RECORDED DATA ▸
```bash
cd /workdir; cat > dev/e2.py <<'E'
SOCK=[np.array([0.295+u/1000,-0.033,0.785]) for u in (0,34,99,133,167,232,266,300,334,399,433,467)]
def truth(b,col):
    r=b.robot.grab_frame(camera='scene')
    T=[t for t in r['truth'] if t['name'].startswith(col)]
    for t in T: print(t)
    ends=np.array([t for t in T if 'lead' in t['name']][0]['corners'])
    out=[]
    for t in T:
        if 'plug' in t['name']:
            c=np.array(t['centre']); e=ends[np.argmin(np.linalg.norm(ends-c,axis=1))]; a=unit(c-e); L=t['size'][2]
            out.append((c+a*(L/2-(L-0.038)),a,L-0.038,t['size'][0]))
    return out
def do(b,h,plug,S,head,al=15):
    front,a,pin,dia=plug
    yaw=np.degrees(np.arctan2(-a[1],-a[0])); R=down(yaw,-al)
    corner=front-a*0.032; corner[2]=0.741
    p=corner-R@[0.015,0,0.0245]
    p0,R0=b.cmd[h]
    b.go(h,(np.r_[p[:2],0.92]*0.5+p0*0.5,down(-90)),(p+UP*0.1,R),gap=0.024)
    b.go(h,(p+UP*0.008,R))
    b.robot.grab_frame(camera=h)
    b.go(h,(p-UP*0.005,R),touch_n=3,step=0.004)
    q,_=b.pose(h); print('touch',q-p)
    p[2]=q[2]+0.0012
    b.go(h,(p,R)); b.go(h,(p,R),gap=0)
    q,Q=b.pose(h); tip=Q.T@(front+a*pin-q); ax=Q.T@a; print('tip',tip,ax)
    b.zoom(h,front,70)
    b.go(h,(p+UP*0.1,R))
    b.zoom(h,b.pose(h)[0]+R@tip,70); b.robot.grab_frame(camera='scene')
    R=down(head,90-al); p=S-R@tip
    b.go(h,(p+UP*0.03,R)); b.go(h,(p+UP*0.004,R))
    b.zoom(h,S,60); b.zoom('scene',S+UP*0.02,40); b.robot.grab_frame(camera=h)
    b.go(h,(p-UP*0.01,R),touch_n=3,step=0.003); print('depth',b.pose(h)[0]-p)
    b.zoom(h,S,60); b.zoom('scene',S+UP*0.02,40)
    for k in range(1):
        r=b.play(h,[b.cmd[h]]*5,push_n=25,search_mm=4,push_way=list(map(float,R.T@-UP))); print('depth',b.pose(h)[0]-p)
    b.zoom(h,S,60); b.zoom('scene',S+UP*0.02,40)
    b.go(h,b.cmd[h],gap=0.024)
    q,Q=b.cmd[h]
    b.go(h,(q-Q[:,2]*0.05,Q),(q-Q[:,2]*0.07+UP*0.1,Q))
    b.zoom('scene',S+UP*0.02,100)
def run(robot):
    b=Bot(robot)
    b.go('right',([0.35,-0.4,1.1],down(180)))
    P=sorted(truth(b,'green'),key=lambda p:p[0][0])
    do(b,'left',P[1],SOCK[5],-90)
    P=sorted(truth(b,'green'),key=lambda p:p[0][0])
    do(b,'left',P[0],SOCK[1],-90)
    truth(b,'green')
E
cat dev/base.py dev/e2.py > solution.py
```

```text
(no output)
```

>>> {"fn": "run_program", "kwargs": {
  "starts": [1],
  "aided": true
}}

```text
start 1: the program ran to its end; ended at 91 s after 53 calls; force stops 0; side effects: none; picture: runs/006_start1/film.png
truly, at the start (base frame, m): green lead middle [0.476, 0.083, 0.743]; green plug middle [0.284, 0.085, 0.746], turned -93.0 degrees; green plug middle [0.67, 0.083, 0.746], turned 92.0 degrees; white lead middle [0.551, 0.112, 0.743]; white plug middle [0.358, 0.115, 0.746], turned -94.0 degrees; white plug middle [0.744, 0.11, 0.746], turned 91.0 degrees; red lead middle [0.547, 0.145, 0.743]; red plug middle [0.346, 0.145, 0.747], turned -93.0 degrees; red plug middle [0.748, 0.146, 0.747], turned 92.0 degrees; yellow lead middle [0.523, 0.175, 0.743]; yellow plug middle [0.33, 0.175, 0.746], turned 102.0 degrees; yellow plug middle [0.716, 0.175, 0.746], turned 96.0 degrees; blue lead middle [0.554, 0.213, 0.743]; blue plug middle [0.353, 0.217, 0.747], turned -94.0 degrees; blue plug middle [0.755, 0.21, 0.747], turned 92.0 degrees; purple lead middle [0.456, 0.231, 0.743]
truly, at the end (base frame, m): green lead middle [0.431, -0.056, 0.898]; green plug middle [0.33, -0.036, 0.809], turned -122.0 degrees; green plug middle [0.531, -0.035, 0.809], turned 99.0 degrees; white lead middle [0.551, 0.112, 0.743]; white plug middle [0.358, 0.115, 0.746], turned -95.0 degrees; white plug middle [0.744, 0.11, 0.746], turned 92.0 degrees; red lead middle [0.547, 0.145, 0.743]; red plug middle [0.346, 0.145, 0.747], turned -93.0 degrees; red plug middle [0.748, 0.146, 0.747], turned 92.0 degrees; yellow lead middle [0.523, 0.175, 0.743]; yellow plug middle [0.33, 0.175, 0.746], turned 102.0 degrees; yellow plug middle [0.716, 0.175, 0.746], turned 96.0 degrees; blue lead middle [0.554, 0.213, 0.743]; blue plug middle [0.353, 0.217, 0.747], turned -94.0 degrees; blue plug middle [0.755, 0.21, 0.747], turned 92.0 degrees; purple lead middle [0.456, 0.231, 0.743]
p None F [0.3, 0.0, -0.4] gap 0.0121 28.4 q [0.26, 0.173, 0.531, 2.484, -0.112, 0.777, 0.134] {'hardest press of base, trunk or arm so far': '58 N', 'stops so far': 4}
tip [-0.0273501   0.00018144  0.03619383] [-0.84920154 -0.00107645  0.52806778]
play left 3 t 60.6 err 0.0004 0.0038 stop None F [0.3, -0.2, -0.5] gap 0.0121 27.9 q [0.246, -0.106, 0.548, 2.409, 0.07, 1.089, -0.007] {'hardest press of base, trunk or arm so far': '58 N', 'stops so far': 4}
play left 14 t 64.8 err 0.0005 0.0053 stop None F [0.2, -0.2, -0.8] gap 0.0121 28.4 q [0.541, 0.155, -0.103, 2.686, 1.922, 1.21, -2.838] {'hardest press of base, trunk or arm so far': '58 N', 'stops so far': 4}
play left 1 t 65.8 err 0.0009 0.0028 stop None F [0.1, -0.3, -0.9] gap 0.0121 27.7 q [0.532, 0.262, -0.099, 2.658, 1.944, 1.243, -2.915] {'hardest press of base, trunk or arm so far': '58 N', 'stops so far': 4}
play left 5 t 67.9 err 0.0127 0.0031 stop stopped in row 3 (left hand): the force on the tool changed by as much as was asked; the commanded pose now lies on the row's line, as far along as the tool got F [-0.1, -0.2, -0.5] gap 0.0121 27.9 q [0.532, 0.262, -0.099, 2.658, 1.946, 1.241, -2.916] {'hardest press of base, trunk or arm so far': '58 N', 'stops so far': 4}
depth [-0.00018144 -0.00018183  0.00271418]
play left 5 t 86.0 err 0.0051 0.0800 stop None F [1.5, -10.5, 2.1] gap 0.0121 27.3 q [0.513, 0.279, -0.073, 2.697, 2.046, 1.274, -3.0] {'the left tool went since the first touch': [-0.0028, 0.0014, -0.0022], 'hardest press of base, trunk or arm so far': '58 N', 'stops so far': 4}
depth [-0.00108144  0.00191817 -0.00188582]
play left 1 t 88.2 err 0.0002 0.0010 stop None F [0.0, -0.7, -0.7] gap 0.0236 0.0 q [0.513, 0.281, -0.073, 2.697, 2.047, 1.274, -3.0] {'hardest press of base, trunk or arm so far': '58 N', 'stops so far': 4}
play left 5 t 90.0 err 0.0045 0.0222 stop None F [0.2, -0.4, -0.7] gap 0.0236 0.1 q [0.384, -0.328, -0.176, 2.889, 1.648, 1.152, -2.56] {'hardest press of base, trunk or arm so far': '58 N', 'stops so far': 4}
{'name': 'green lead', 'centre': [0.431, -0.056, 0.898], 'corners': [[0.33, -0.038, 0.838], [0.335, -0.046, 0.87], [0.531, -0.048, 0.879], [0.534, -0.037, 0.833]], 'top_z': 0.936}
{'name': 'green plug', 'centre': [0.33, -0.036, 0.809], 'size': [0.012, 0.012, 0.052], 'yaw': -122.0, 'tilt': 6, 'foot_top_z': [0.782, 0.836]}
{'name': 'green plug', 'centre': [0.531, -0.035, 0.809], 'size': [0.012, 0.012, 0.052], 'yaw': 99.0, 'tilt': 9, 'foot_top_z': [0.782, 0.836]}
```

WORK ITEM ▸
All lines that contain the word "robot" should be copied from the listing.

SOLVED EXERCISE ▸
    r=b.robot.grab_frame(camera='scene')
    b.robot.grab_frame(camera=h)
    b.zoom(h,b.pose(h)[0]+R@tip,70); b.robot.grab_frame(camera='scene')
    b.zoom(h,S,60); b.zoom('scene',S+UP*0.02,40); b.robot.grab_frame(camera=h)
def run(robot):
    b=Bot(robot)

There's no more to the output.